Dali em diante reforcei tudo o que o médico orientou. Chegava das terapias e repetia tudo o que me ensinavam com meu pequeno, fiz cartões com figuras variadas. Enquanto ele dormia, seguia a orientação da pediatra, espírita kardecista para dizer a ele que era sua mãe, que o desejava e amava muito e estava aqui nesse mundo por e para ele. Uma das dicas da fono foi a de cantar canções com repetições no refrão. Durante a gravidez de Gabriel ouvi muito George Harrison com suas canções de paz, amor e fé. Decidi então cantar "Lá vem o Sol", que repetia "sol, sol, sol, vem então". Saía no quintal e mostrava para ele o sol. Desenhava o astro rei segurando suas mãozinhas pequenas e cantava repetidamente. Nenhuma palavra saía, uma geleira verbal.
Até que um dia, enquanto ele estava na banheira comecei a cantar . Era como se o meu canto pudesse despertá-lo de um sono. Comecei : "Lá vem o ..." e me calei para desenroscar a mangueira do chuveiro quando fui surpreendida com uma voz doce dizendo "cól". Voltei pra o menino de olhos de cor de mar e ouvi novamente "cól,cól, cól" . O gelo havia derretido, assim como na versão de Lulu.

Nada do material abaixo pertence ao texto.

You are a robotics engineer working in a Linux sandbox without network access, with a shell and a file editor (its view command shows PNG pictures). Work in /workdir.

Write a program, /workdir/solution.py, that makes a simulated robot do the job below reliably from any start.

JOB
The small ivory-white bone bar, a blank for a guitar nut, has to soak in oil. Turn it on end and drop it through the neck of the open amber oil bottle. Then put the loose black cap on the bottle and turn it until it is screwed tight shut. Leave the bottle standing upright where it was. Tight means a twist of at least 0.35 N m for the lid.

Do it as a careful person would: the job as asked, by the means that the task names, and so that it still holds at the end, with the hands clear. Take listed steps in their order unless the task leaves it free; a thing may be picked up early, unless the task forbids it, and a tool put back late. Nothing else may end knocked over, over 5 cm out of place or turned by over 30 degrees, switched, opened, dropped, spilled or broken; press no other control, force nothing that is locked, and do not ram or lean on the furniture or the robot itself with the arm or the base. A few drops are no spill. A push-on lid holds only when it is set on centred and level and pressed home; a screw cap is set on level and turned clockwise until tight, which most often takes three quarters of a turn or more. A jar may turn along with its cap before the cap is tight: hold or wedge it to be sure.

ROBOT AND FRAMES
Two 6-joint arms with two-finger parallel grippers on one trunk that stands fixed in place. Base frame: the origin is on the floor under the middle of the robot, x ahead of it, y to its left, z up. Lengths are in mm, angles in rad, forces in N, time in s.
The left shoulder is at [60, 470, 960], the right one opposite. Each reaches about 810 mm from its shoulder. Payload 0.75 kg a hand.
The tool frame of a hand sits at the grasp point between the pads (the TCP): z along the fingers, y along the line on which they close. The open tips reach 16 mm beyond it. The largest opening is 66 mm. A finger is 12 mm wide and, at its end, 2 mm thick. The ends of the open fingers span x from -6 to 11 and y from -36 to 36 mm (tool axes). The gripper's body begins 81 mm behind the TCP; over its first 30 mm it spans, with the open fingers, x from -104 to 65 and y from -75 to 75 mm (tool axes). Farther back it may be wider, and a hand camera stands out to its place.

O inverno tão comprido terminava e a barreira da comunicação começava a ser vencida.
E hoje, dia da minha quinta da saudade venho dedicar esta música para todas as mães de filhos com transtorno de linguagem ou no transtorno do espectro autista e peço:acreditem. O sol sempre vem.
Deixo para vocês "Lá Vem o Sol", versão de Lulu Santos para "Here Comes The Sun" de George Harrison, lançada no ano de 1989, no álbum Amor à Arte.